Ambassador of Bangladesh to France
- In office 30 July 2007 – 3 January 2008
- Preceded by: Mahmood Hasan
- Succeeded by: Enamul Kabir

Ambassador of Bangladesh to Bahrain
- In office 10 February 2006 – 22 July 2007
- Preceded by: Anwarullah Chowdhury
- Succeeded by: Md. Ali Akbar

Personal details
- Died: 2 January 2008 (aged 48) Paris, France
- Education: Jahangirnagar University; Sorbonne University;

= Ruhul Amin (diplomat) =

Bangladeshi diplomat

Ruhul Amin (died on 3 January 2008) was a Bangladeshi diplomat. He served as an ambassador of Bangladesh to Bahrain and France.

==Career==
Ruhul Amin studied English literature at Jahangirnagar University. He belonged to 1984 Bangladesh Civil Service batch. He completed his post graduate studies at the Sorbonne University. He was transferred to the UN headquarters in New York as the deputy to the Permanent Representative of Bangladesh to the UN.

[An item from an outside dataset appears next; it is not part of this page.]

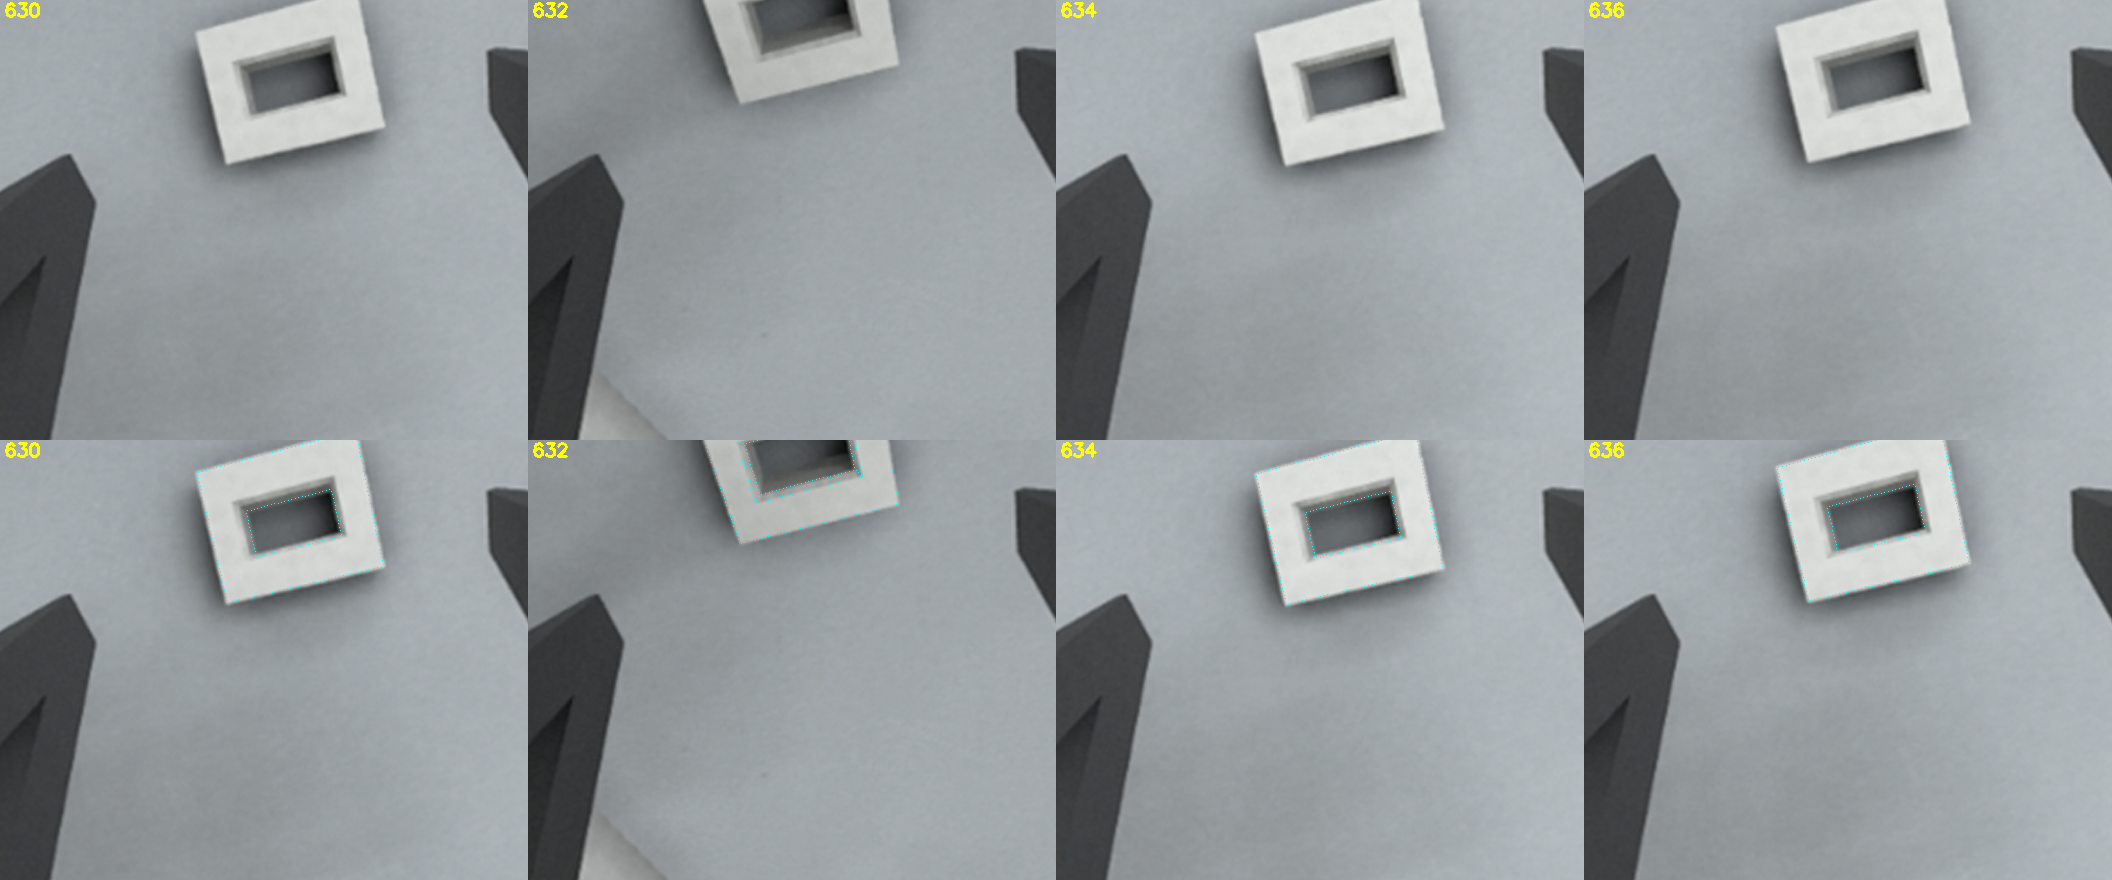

Amin moved to Dhaka to become director general of the SAARC desk and coordinated the Dhaka SAARC summit held in 2005. He was then appointed as the ambassador of Bangladesh to Bahrain which he had served from February 2006 until July 2007.

On 2 January 2008, Amin suffered a stroke and collapsed while he was returning in a car to Bangladesh mission in Paris after a meeting at the French foreign ministry. He died due to brain hemorrhage the next day. His body arrived Dhaka on 8 January and later buried at Mirpur graveyard.